Como quiera que se mire, yo no valía ese sufrimiento. Treckie, como rival, tampoco lo valía. Dita era, fácilmente, superior a Treckie y a mí en casi todos los aspectos. Tenía diez veces más corazón y eso producía una clase de belleza a la que nosotros no estábamos habituados. Pensé comentarle al tío Benn todo el asunto de la belleza. Había algo erróneo, censurable en el rostro clásico y en la grandeza de Roma y en la gloria de Grecia. Poe, ese pobre loco casado con una chica imbécil perpetuamente prenúbil... he ahí un poeta que se dio de bruces con un mundo aplastado como una pizza por el intelecto racional —y en un estadio primario y brutal del desarrollo capitalista, no dejemos al capitalismo— y que se defendió de él a base de whisky y poesía, de sueños, rompecabezas y perversiones. También Baudelaire, el sucesor de Poe, salió a la palestra con sus madonas viciosas. La sensibilidad y el morbo contra la mecanización y la vulgaridad. Como ven, los habituales sospechosos del pensamiento cayeron en redadas.

Aun así, durante varias semanas tuve algo que hacer que valía la pena. Fui al supermercado. Más bien me gustaba el asunto doméstico, eso de cuidar a un paciente. Llevarle a Dita la casa no exigía demasiado. El trabajo doméstico no era, obviamente, uno de sus intereses primordiales. Tras la puerta del lavabo había cosas personales sin lavar. Estuve por la cocina preparando café o hirviendo paquetes de sopa deshidratada Knorr. Compré una botella de Wild Turkey, el remedio básico para la sufridora hasta que hubo pasado lo peor. Durante varios días le di caldo a través de los vendajes mediante pajita y cuando estuvo lo suficientemente restablecida como para salir, aún estaba impresentable. De la cara le colgaban tiras de piel seca, una de ellas era del tamaño de un tajamanil. Estaba cubierta de costras, moretones, arañazos. Tenía absolutamente prohibido tocarse; había que esperar a la mañana feliz en que se encontraba la costra en las sábanas. Los niños saben lo emocionante que es eso. En cualquier caso, seguí haciéndole la compra y arreglándole la cocina y el lavabo, tiempo durante el cual descubrí lo poco que a Dita le importaba una mancha en el sumidero de la bañera o el olor a rancio o las ventanas con chorretes o los espejos con manchas o la cantidad de latas de manteca de cerdo que tenía tras el fogón. Más por mantenerme ocupado que por lo estricto que soy con la limpieza, tomé prestado el plumero y también el Windex y el 403 del piso del tío Benn.
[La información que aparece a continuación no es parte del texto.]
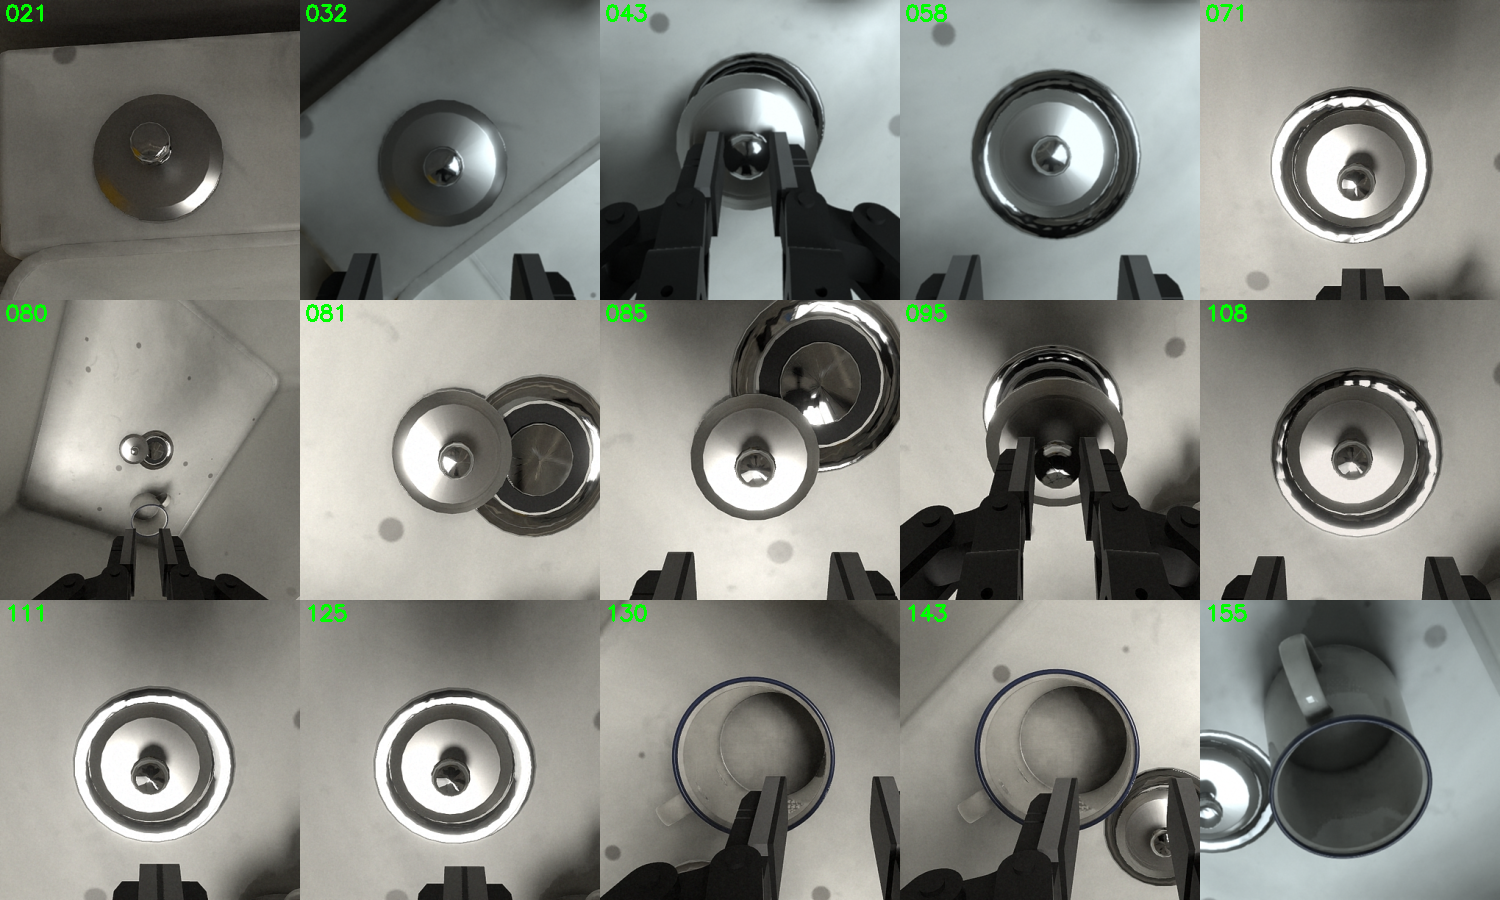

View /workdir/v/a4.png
Luego cambié las sopas Knorr por pizzas que podía pedir por teléfono o por comida china, y hacía de vez en cuando una tortilla. A diferencia de mi tío, no se me daba muy bien la cocina, más bien era como un alquimista desmañado que va echando con la taza de medir. Mientras era estudiante, el tío había sido cocinero de platos rápidos en un comedero griego de mala muerte. Si los Layamon le hubieran dejado hacer pastelitos, habría estado más contento en el ático. La cocinera polaca tenía una personalidad tenebrosa. Sus jefes le tenían miedo, la trataban como si fuese Rostropovich, una gran ejecutante, con un respeto extraordinario.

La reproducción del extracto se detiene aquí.